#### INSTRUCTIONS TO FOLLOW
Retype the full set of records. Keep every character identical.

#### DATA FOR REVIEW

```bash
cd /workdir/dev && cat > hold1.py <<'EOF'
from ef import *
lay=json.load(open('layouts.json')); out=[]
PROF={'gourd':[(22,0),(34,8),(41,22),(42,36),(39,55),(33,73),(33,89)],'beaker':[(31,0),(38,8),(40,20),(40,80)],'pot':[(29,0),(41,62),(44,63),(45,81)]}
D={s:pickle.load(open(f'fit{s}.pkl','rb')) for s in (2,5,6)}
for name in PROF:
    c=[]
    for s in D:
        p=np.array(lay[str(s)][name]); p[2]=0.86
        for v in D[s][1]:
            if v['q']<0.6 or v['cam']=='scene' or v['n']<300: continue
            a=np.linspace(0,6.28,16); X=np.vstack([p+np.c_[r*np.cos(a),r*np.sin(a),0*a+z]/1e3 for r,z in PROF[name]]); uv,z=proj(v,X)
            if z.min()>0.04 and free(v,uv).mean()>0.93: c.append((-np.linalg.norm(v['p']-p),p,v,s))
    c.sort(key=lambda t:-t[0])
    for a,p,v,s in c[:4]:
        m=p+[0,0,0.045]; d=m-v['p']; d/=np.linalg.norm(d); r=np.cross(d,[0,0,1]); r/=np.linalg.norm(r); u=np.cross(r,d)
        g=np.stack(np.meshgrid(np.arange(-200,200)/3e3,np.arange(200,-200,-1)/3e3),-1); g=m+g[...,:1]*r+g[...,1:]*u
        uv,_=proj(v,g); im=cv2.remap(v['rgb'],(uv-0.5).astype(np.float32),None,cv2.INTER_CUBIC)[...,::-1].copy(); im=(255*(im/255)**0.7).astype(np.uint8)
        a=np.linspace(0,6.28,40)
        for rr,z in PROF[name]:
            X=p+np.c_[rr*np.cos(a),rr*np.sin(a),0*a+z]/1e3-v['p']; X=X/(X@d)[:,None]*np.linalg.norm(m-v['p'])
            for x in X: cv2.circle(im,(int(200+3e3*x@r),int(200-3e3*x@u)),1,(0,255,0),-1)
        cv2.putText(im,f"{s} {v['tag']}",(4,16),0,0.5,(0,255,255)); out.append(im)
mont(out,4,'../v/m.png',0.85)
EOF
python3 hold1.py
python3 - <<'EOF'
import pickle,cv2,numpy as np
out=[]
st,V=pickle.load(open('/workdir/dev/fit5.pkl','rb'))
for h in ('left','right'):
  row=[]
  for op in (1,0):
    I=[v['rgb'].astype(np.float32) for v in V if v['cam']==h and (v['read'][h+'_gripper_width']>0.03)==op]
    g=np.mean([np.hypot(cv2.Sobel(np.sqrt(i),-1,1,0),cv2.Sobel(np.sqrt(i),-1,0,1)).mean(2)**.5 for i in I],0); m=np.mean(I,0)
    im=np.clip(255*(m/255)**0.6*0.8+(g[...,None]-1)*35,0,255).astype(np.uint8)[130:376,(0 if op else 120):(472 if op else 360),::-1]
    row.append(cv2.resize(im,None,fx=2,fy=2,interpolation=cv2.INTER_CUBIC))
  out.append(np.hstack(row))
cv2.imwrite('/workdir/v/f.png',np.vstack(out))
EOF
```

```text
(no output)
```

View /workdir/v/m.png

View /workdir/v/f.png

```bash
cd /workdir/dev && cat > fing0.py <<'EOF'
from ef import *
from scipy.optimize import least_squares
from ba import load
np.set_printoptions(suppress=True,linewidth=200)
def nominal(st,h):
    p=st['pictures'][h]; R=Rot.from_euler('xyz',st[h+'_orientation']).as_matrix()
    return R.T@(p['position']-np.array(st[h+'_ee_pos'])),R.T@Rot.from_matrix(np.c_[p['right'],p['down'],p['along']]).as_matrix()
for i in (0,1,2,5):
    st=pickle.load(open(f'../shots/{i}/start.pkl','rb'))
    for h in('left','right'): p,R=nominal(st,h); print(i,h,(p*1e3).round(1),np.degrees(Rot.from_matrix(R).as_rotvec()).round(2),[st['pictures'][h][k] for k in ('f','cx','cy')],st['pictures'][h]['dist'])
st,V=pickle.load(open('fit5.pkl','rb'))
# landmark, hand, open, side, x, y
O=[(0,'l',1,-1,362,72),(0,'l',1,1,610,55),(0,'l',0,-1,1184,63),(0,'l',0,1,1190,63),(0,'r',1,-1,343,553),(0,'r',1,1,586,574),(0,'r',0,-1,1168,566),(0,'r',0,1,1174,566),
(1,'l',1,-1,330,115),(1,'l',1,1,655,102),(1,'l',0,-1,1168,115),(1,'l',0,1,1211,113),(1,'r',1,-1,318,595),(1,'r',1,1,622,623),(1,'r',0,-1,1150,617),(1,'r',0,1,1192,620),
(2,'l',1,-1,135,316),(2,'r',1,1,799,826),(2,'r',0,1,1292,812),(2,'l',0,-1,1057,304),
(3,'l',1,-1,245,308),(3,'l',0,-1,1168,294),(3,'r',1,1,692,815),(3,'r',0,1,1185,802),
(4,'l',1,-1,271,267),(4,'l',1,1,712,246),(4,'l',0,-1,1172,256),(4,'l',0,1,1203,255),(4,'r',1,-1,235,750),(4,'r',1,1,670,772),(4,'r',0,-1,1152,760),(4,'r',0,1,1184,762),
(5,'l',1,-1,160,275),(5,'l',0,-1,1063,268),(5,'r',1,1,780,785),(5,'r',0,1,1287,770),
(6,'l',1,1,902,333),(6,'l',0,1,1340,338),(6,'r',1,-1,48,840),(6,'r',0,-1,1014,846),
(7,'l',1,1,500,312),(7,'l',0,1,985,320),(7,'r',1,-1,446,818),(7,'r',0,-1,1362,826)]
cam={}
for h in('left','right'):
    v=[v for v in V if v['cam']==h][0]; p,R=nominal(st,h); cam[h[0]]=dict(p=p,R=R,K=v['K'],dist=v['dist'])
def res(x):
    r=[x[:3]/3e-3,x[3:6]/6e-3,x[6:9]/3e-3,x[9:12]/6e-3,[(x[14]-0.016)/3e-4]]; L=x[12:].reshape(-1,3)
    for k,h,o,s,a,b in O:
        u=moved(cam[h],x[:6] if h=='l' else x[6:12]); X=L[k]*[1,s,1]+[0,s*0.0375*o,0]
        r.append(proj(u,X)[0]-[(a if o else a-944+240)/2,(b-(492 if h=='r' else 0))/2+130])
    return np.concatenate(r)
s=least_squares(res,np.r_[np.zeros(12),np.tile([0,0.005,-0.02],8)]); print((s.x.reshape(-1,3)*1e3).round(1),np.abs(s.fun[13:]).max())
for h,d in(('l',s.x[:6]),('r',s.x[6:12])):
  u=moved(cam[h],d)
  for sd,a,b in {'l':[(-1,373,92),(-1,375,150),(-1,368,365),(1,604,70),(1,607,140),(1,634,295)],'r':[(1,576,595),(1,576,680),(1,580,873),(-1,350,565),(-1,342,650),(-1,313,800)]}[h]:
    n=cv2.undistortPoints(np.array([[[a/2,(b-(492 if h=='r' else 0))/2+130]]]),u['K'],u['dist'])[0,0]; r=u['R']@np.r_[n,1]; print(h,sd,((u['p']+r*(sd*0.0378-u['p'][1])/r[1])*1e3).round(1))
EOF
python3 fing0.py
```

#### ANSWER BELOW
```bash
cd /workdir/dev && cat > hold1.py <<'EOF'
from ef import *
lay=json.load(open('layouts.json')); out=[]
PROF={'gourd':[(22,0),(34,8),(41,22),(42,36),(39,55),(33,73),(33,89)],'beaker':[(31,0),(38,8),(40,20),(40,80)],'pot':[(29,0),(41,62),(44,63),(45,81)]}
D={s:pickle.load(open(f'fit{s}.pkl','rb')) for s in (2,5,6)}
for name in PROF:
    c=[]
    for s in D:
        p=np.array(lay[str(s)][name]); p[2]=0.86
        for v in D[s][1]:
            if v['q']<0.6 or v['cam']=='scene' or v['n']<300: continue
            a=np.linspace(0,6.28,16); X=np.vstack([p+np.c_[r*np.cos(a),r*np.sin(a),0*a+z]/1e3 for r,z in PROF[name]]); uv,z=proj(v,X)
            if z.min()>0.04 and free(v,uv).mean()>0.93: c.append((-np.linalg.norm(v['p']-p),p,v,s))
    c.sort(key=lambda t:-t[0])
    for a,p,v,s in c[:4]:
        m=p+[0,0,0.045]; d=m-v['p']; d/=np.linalg.norm(d); r=np.cross(d,[0,0,1]); r/=np.linalg.norm(r); u=np.cross(r,d)
        g=np.stack(np.meshgrid(np.arange(-200,200)/3e3,np.arange(200,-200,-1)/3e3),-1); g=m+g[...,:1]*r+g[...,1:]*u
        uv,_=proj(v,g); im=cv2.remap(v['rgb'],(uv-0.5).astype(np.float32),None,cv2.INTER_CUBIC)[...,::-1].copy(); im=(255*(im/255)**0.7).astype(np.uint8)
        a=np.linspace(0,6.28,40)
        for rr,z in PROF[name]:
            X=p+np.c_[rr*np.cos(a),rr*np.sin(a),0*a+z]/1e3-v['p']; X=X/(X@d)[:,None]*np.linalg.norm(m-v['p'])
            for x in X: cv2.circle(im,(int(200+3e3*x@r),int(200-3e3*x@u)),1,(0,255,0),-1)
        cv2.putText(im,f"{s} {v['tag']}",(4,16),0,0.5,(0,255,255)); out.append(im)
mont(out,4,'../v/m.png',0.85)
EOF
python3 hold1.py
python3 - <<'EOF'
import pickle,cv2,numpy as np
out=[]
st,V=pickle.load(open('/workdir/dev/fit5.pkl','rb'))
for h in ('left','right'):
  row=[]
  for op in (1,0):
    I=[v['rgb'].astype(np.float32) for v in V if v['cam']==h and (v['read'][h+'_gripper_width']>0.03)==op]
    g=np.mean([np.hypot(cv2.Sobel(np.sqrt(i),-1,1,0),cv2.Sobel(np.sqrt(i),-1,0,1)).mean(2)**.5 for i in I],0); m=np.mean(I,0)
    im=np.clip(255*(m/255)**0.6*0.8+(g[...,None]-1)*35,0,255).astype(np.uint8)[130:376,(0 if op else 120):(472 if op else 360),::-1]
    row.append(cv2.resize(im,None,fx=2,fy=2,interpolation=cv2.INTER_CUBIC))
  out.append(np.hstack(row))
cv2.imwrite('/workdir/v/f.png',np.vstack(out))
EOF
```

```text
(no output)
```

View /workdir/v/m.png

View /workdir/v/f.png

```bash
cd /workdir/dev && cat > fing0.py <<'EOF'
from ef import *
from scipy.optimize import least_squares
from ba import load
np.set_printoptions(suppress=True,linewidth=200)
def nominal(st,h):
    p=st['pictures'][h]; R=Rot.from_euler('xyz',st[h+'_orientation']).as_matrix()
    return R.T@(p['position']-np.array(st[h+'_ee_pos'])),R.T@Rot.from_matrix(np.c_[p['right'],p['down'],p['along']]).as_matrix()
for i in (0,1,2,5):
    st=pickle.load(open(f'../shots/{i}/start.pkl','rb'))
    for h in('left','right'): p,R=nominal(st,h); print(i,h,(p*1e3).round(1),np.degrees(Rot.from_matrix(R).as_rotvec()).round(2),[st['pictures'][h][k] for k in ('f','cx','cy')],st['pictures'][h]['dist'])
st,V=pickle.load(open('fit5.pkl','rb'))
# landmark, hand, open, side, x, y
O=[(0,'l',1,-1,362,72),(0,'l',1,1,610,55),(0,'l',0,-1,1184,63),(0,'l',0,1,1190,63),(0,'r',1,-1,343,553),(0,'r',1,1,586,574),(0,'r',0,-1,1168,566),(0,'r',0,1,1174,566),
(1,'l',1,-1,330,115),(1,'l',1,1,655,102),(1,'l',0,-1,1168,115),(1,'l',0,1,1211,113),(1,'r',1,-1,318,595),(1,'r',1,1,622,623),(1,'r',0,-1,1150,617),(1,'r',0,1,1192,620),
(2,'l',1,-1,135,316),(2,'r',1,1,799,826),(2,'r',0,1,1292,812),(2,'l',0,-1,1057,304),
(3,'l',1,-1,245,308),(3,'l',0,-1,1168,294),(3,'r',1,1,692,815),(3,'r',0,1,1185,802),
(4,'l',1,-1,271,267),(4,'l',1,1,712,246),(4,'l',0,-1,1172,256),(4,'l',0,1,1203,255),(4,'r',1,-1,235,750),(4,'r',1,1,670,772),(4,'r',0,-1,1152,760),(4,'r',0,1,1184,762),
(5,'l',1,-1,160,275),(5,'l',0,-1,1063,268),(5,'r',1,1,780,785),(5,'r',0,1,1287,770),
(6,'l',1,1,902,333),(6,'l',0,1,1340,338),(6,'r',1,-1,48,840),(6,'r',0,-1,1014,846),
(7,'l',1,1,500,312),(7,'l',0,1,985,320),(7,'r',1,-1,446,818),(7,'r',0,-1,1362,826)]
cam={}
for h in('left','right'):
    v=[v for v in V if v['cam']==h][0]; p,R=nominal(st,h); cam[h[0]]=dict(p=p,R=R,K=v['K'],dist=v['dist'])
def res(x):
    r=[x[:3]/3e-3,x[3:6]/6e-3,x[6:9]/3e-3,x[9:12]/6e-3,[(x[14]-0.016)/3e-4]]; L=x[12:].reshape(-1,3)
    for k,h,o,s,a,b in O:
        u=moved(cam[h],x[:6] if h=='l' else x[6:12]); X=L[k]*[1,s,1]+[0,s*0.0375*o,0]
        r.append(proj(u,X)[0]-[(a if o else a-944+240)/2,(b-(492 if h=='r' else 0))/2+130])
    return np.concatenate(r)
s=least_squares(res,np.r_[np.zeros(12),np.tile([0,0.005,-0.02],8)]); print((s.x.reshape(-1,3)*1e3).round(1),np.abs(s.fun[13:]).max())
for h,d in(('l',s.x[:6]),('r',s.x[6:12])):
  u=moved(cam[h],d)
  for sd,a,b in {'l':[(-1,373,92),(-1,375,150),(-1,368,365),(1,604,70),(1,607,140),(1,634,295)],'r':[(1,576,595),(1,576,680),(1,580,873),(-1,350,565),(-1,342,650),(-1,313,800)]}[h]:
    n=cv2.undistortPoints(np.array([[[a/2,(b-(492 if h=='r' else 0))/2+130]]]),u['K'],u['dist'])[0,0]; r=u['R']@np.r_[n,1]; print(h,sd,((u['p']+r*(sd*0.0378-u['p'][1])/r[1])*1e3).round(1))
EOF
python3 fing0.py
```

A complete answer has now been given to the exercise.